Multiverse in Modern Media
When you wake up on a sunny California Friday with NPR in the background, you’re at a red light with an iced coffee, and suddenly a historical event happens, it feels a little like a cliché. I felt out of my body on June 24th, when the Supreme Court overturned Roe v. Wade like I was suddenly inhabiting a character in a movie because this isn’t what was supposed to happen. So after a blurry day of disbelief and doom scrolling, I needed to tune out and finally watched Dr. Strange in the Multiverse of Madness. While Dr. Strange had a similar experience at Christine’s wedding, I was snapped back into my body when he asked: “Are you happy?” Unfortunately, like Strange, most people and I would say no. So while the 2010s were flooded with dystopian stories, where people sought a catharsis, the 2020s are flooded with alternate universe stories. Yes, we are dissatisfied with the world, but rather than looking to the past or the future, we’re looking to the side?
The top earners to put forth this narrative are; Into the Spiderverse, Spiderman No Way Home, Multiverse of Madness, Everything, Everywhere All at Once, and Matrix Resurrections. Notably, most were released after 2015, and clearly, they’ve struck a chord. As many political issues decades in the making come to a head, and once-in-a-lifetime events happen kind of… a lot, people have been asking, “what if” and “how did I end up in this reality?”
At the beginning of “MoM,” both Wanda and Dr. Strange are on the outside looking in at the life they want but can’t have. Dr. Strange moves inward out of fear of loss, while Wanda is determined to solve her loss by any means necessary. What they both learn is to let go of an alternate reality. A similar scenario can be seen in Spiderman No Way Home. Both where Andrew Garfield redeems himself from his universe in Tom Holland’s and Tom saving his friends by losing them. Andrew finds redemption in knowing a version of himself has what he can’t and moves forward, while Tom accepts a similar fate and starts from scratch. Into the Spiderverse, Peter B. Parker, through his reluctant mentorship of Miles Morales, rediscovers that fear of loss should not prevent you from trying.The Matrix franchise has always been a story about living in an alternate reality. Yet, in the 2021 reboot, Neo is disillusioned with his perfect life in the Matrix because of a missing inner need that only real love could awaken. Everything, Everywhere All at Once is a story about combating nihilism and finding beauty in the present rather than being lost in the road not taken.
These films remind us of the saying, “the grass is always greener on the other side of the fence.” We want to dream walk or VR into a reality where we have powers. Or are still with lost loved ones. Where we are rich or chose a different job or a different partner. Perhaps someone else had won an election, or we all have electric cars, and Google Glasses took off. The reductionist viewpoint would be classic escapism. But I argue the answer is much more hopeful. Yes, I chose a Marvel movie to tune out, but the catharsis wasn’t found in alternate universe cameos but in the resolutions. The characters did not overcome their circumstances, more often than not they ended up alone. The victory wasn’t external but internal. Yes, I cheered when Andrew caught Zendaya’s MJ, but Emma Stone’s Gwen is still gone. The catharsis isn’t that our heroes won but that they moved forward.

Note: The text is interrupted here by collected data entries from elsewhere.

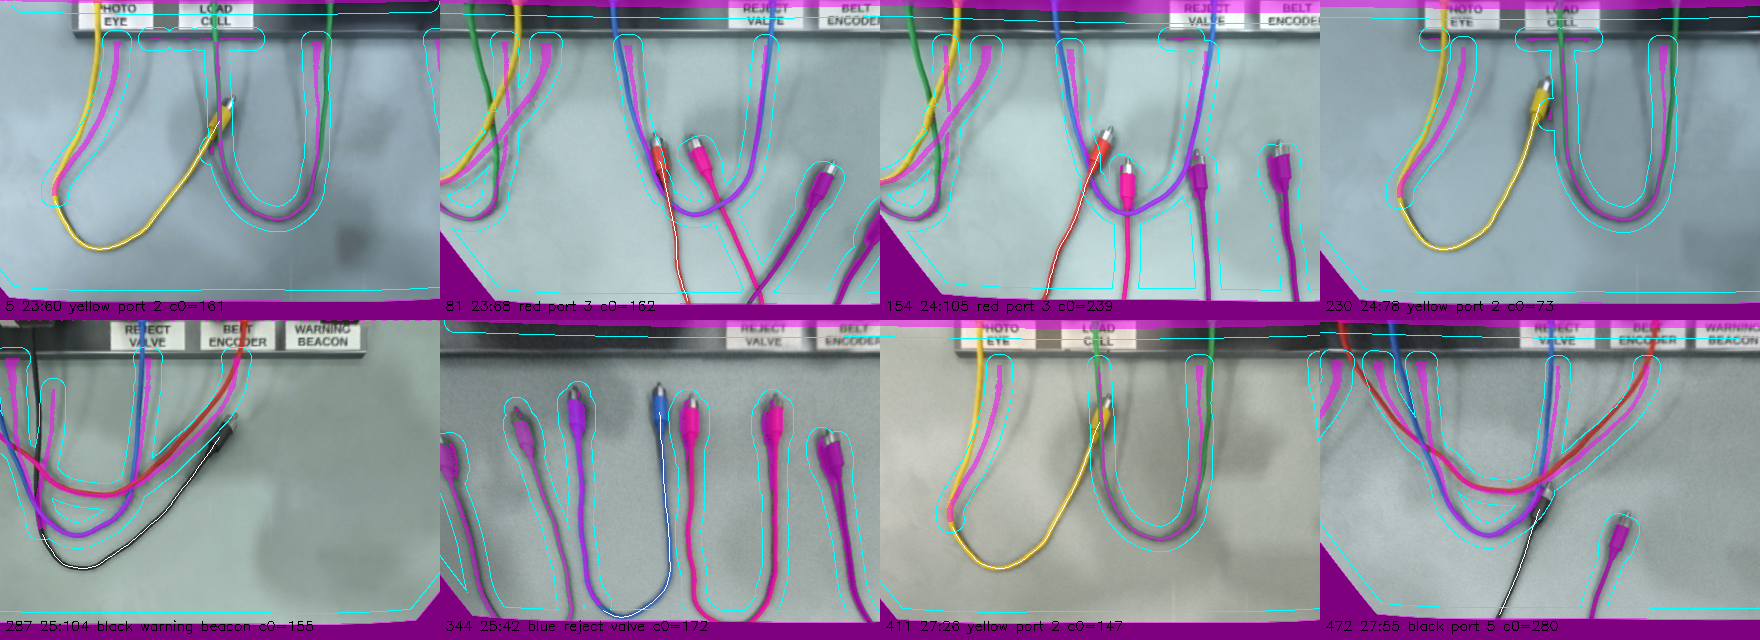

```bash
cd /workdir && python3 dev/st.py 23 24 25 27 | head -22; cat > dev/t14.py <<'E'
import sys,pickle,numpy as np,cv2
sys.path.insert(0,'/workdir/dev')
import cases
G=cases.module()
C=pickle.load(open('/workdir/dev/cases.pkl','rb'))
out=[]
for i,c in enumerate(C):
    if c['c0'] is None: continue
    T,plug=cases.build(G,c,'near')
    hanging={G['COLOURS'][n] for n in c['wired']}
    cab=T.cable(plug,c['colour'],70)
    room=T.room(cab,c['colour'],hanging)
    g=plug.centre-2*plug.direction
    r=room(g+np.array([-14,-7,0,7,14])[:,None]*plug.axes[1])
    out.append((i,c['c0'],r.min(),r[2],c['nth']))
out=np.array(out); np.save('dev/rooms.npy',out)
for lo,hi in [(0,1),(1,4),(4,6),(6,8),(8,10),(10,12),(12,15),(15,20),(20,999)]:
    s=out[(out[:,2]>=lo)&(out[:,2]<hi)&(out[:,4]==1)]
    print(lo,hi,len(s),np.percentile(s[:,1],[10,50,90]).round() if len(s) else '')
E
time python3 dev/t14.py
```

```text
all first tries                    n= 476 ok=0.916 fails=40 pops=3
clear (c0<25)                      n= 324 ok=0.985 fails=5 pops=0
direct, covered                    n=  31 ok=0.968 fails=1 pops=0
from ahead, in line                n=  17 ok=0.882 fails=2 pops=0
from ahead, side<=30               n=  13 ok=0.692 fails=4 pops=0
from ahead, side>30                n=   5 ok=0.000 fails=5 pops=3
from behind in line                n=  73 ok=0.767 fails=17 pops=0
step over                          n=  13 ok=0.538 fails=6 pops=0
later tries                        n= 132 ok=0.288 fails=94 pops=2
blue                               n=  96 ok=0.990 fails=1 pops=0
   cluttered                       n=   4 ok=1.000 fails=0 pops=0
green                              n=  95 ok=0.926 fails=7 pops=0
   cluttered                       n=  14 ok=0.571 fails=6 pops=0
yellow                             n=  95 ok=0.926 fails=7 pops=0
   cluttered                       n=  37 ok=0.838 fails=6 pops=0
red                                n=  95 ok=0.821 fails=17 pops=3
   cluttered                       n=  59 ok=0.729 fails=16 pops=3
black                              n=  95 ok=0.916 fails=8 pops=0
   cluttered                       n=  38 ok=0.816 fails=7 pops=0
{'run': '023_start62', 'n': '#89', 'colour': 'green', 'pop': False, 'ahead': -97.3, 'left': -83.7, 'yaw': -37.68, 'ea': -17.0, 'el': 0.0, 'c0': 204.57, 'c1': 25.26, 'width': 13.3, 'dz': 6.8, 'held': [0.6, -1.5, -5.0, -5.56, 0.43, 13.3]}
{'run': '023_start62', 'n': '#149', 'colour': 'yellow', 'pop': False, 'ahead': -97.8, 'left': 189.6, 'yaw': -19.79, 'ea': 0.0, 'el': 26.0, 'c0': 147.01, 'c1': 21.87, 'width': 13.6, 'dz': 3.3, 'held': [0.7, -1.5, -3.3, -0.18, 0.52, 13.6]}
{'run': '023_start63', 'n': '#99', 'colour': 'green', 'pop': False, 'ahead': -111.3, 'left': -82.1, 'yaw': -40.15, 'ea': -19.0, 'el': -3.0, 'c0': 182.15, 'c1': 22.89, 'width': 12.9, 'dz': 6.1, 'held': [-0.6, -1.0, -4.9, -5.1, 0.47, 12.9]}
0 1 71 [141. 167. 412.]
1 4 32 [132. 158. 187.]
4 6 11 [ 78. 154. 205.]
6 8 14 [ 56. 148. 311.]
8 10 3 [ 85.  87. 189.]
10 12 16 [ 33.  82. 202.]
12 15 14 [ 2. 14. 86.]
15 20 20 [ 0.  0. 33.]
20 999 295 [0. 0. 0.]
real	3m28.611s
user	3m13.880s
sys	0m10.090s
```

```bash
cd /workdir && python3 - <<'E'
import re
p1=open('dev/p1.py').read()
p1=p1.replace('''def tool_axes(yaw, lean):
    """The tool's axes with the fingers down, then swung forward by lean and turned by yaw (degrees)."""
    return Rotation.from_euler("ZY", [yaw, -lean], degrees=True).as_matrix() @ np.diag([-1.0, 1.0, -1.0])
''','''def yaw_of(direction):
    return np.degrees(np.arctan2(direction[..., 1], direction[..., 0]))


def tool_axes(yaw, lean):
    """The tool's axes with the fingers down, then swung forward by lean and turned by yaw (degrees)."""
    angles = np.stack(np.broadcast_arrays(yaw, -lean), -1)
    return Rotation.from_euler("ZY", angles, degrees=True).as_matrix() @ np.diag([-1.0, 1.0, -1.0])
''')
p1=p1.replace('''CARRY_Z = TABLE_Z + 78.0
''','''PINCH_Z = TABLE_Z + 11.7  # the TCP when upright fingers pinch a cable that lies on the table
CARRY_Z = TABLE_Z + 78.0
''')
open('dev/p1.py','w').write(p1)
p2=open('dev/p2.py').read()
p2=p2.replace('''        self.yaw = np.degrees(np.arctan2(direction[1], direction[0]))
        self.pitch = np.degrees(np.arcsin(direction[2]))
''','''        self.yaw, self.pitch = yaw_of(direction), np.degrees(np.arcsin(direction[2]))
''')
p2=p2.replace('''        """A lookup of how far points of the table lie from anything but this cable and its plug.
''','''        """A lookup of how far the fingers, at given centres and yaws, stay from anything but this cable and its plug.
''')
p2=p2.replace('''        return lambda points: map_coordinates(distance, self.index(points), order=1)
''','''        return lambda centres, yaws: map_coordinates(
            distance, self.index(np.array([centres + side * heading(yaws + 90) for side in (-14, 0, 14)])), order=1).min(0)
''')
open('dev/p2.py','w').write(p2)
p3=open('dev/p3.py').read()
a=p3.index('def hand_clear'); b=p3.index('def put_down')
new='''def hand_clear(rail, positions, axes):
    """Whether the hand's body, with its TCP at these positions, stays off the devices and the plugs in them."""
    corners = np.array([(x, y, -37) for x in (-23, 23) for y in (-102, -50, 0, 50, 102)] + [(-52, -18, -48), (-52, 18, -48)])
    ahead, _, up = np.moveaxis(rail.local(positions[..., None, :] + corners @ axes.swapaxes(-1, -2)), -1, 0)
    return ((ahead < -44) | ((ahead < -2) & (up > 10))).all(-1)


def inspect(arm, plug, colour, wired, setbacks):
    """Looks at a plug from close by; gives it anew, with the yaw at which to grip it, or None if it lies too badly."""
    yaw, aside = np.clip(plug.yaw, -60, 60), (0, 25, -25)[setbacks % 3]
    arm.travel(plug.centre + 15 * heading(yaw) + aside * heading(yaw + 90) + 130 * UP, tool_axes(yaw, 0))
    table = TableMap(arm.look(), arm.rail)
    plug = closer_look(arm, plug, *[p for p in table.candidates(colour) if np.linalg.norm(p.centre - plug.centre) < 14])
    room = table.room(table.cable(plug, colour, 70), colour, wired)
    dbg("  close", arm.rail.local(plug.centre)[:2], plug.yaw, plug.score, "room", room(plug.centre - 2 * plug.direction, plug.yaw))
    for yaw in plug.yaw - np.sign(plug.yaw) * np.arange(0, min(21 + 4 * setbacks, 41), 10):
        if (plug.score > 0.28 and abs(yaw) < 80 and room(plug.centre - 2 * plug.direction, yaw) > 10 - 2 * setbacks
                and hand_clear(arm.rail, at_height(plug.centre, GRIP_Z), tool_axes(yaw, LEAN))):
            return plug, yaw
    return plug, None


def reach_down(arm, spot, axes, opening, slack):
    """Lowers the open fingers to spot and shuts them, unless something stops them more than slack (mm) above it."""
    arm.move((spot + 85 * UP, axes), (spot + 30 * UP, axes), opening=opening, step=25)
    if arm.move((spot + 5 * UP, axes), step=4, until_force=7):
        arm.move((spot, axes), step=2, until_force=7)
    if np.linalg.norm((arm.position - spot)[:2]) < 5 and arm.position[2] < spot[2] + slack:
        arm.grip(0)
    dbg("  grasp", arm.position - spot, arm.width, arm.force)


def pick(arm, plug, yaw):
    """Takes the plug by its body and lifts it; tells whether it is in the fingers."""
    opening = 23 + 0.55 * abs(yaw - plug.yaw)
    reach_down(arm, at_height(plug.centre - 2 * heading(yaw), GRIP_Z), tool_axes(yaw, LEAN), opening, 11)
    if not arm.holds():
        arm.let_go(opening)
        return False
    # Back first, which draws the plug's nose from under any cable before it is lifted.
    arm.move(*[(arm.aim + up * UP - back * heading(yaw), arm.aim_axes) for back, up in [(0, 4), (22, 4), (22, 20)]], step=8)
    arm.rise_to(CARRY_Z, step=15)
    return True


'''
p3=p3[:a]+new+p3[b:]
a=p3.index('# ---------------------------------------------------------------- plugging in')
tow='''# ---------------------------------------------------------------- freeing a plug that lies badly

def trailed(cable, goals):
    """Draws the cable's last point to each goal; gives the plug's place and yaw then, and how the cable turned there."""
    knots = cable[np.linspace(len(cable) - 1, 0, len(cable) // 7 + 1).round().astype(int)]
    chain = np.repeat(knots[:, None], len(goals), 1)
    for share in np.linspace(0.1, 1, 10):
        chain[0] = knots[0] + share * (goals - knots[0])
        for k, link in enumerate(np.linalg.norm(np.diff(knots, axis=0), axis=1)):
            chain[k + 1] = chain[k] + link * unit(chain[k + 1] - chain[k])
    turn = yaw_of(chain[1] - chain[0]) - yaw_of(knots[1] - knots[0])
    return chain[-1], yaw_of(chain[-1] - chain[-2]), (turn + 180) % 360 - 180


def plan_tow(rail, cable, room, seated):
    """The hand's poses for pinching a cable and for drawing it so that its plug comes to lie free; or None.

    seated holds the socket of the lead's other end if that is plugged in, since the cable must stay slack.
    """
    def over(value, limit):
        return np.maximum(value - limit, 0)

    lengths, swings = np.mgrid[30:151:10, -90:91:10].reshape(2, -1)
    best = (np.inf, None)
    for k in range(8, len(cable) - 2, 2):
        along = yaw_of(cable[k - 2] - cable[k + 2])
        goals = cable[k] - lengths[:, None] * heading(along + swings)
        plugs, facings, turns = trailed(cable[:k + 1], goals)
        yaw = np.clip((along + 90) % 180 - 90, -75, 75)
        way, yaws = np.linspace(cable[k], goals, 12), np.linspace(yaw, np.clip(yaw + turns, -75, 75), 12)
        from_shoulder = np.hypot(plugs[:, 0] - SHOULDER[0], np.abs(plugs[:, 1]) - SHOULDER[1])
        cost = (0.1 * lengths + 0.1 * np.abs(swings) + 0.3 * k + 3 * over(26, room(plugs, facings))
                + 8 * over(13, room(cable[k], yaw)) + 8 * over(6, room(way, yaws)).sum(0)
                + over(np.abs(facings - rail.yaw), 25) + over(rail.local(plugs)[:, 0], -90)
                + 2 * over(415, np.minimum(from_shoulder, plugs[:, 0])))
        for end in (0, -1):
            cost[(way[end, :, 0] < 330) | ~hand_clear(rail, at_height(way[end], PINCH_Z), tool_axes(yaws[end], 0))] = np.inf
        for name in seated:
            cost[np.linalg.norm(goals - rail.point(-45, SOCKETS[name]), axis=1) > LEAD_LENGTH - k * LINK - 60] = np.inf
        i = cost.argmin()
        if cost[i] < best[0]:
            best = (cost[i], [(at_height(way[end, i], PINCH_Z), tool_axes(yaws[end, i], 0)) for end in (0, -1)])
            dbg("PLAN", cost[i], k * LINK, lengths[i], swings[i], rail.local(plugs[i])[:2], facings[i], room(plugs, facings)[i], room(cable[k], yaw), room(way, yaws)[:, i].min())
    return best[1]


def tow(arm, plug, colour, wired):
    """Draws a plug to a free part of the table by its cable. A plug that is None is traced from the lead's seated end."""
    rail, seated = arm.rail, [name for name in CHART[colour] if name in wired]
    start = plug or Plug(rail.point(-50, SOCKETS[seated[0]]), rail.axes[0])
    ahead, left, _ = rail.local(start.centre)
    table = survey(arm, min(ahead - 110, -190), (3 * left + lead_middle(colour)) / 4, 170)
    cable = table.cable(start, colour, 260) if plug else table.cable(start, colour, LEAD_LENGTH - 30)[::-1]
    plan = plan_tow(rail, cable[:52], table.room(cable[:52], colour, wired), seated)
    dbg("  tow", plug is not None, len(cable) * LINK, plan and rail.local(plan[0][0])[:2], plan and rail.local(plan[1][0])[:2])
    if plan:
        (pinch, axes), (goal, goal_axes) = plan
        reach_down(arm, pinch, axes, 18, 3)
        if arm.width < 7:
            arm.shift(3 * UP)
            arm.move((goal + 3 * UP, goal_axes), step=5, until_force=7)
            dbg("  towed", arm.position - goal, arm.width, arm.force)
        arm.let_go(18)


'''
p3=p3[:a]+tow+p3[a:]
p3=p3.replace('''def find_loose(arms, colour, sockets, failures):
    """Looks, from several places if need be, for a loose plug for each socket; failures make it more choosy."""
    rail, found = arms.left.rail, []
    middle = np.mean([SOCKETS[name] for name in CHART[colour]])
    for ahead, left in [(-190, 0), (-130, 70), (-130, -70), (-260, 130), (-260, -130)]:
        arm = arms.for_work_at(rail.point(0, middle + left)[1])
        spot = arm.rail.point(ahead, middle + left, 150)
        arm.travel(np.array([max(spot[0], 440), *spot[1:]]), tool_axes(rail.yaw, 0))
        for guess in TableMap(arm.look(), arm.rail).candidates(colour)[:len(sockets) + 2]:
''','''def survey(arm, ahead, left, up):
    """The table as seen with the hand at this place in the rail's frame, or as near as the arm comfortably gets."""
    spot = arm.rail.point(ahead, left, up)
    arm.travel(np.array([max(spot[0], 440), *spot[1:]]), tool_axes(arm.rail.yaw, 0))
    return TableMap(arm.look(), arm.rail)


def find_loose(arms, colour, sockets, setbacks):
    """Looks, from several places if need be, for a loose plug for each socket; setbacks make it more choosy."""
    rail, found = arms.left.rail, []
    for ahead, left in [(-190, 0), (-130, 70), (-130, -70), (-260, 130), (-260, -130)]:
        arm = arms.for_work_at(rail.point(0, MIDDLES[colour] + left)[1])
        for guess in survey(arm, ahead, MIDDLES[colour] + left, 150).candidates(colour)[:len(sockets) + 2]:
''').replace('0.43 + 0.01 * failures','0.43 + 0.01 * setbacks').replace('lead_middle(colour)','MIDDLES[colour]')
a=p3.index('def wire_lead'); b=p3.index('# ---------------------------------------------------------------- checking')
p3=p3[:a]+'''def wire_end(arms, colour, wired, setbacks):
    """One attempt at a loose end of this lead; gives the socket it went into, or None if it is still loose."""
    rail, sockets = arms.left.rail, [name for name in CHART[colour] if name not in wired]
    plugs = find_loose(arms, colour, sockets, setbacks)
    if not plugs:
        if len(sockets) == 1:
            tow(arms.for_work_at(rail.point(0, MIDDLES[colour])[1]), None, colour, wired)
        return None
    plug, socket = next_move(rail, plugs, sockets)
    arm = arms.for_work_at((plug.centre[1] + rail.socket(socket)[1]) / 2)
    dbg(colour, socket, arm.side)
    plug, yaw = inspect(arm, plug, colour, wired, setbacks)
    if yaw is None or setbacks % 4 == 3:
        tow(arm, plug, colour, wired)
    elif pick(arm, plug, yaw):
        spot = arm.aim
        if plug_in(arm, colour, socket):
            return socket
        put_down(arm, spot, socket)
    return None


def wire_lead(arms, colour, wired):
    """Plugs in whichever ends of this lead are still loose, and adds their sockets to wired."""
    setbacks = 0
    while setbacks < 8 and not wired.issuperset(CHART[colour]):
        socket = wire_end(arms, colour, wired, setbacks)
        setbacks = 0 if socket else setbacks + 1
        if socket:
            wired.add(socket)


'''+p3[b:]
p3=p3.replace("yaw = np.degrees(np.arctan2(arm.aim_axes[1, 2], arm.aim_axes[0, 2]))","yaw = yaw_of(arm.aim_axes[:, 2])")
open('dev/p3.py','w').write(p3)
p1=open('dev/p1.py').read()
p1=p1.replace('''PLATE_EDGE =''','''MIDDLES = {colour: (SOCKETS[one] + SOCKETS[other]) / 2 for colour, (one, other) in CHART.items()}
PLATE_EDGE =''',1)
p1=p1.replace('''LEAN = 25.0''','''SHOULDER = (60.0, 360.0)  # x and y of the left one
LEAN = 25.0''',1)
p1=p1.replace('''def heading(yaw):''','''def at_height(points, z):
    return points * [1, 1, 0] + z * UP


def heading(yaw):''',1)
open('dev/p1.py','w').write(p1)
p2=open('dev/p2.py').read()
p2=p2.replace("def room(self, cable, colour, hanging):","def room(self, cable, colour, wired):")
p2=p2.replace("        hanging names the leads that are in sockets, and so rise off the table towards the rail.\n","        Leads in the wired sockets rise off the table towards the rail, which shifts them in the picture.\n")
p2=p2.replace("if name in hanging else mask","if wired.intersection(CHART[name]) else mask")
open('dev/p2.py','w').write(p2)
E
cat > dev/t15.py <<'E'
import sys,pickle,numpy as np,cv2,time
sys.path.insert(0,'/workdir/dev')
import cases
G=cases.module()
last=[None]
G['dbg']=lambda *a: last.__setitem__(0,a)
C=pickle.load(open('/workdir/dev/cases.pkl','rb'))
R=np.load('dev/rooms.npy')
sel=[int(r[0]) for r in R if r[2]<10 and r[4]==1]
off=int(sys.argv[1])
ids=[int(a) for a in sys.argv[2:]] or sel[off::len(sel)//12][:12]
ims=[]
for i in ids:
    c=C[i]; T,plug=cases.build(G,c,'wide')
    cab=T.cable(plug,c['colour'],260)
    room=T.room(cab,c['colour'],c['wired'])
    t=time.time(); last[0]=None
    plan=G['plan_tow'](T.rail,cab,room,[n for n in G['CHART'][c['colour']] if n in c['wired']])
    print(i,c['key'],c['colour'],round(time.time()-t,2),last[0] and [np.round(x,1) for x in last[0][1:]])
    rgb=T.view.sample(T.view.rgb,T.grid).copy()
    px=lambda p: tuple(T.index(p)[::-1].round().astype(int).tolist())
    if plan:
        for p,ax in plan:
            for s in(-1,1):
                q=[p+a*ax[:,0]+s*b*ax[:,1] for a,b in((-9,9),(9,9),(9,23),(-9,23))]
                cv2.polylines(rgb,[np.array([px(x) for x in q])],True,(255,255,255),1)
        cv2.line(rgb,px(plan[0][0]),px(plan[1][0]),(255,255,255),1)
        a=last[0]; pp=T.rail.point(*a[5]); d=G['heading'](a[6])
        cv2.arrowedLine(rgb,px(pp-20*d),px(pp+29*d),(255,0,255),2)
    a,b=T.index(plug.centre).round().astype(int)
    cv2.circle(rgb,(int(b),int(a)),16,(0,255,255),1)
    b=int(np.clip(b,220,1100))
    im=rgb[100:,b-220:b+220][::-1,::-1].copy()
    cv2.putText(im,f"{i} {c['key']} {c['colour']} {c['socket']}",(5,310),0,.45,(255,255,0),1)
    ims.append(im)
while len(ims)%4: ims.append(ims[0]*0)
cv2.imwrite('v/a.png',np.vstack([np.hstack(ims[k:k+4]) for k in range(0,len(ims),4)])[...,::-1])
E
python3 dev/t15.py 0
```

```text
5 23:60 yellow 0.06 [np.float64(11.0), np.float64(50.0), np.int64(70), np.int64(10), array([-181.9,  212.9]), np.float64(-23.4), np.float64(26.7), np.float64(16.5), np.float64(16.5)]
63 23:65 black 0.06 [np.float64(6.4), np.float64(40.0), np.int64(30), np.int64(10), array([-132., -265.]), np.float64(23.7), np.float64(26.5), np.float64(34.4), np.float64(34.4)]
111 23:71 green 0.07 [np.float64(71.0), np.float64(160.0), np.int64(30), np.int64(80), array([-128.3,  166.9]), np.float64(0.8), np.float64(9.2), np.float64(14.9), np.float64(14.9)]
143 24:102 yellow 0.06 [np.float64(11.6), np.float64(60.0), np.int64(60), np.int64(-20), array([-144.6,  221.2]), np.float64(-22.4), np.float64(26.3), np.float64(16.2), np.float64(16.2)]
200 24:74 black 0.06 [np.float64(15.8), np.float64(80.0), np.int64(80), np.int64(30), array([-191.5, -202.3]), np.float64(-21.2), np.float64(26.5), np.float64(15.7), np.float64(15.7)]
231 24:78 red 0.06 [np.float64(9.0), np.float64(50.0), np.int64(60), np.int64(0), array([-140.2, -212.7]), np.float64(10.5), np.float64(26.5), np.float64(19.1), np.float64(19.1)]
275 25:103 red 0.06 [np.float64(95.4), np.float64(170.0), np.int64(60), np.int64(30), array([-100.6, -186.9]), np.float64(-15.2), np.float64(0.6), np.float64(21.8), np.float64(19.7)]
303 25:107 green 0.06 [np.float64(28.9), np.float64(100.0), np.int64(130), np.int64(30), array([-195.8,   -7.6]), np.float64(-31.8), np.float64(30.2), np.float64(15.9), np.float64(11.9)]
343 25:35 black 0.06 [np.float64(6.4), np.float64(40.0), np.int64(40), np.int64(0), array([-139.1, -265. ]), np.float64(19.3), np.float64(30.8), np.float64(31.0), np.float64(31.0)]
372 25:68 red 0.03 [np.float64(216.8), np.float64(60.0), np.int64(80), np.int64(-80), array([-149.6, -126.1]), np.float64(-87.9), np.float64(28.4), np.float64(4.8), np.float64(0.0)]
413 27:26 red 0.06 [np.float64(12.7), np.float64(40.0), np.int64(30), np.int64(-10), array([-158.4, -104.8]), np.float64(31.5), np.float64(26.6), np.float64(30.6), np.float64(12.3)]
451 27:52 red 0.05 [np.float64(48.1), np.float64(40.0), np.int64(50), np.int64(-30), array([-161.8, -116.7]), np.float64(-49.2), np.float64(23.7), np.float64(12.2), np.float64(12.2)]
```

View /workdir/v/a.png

We are yearning for guidance and hope from our films. Trying to believe that if our heroes can overcome, so can we. If they can choose to return to their broken reality, move on, change, and start over, we can look around and find the strength to water our grass. If we spend our energy consumed by what should have happened and rage against our black mirrors that everything is wrong, we will get bitter, not better. There is hope that something broken or lost was something worth having. As we watch our superheroes return to their reality to try, perhaps it’s time we did the same, one historic event at a time.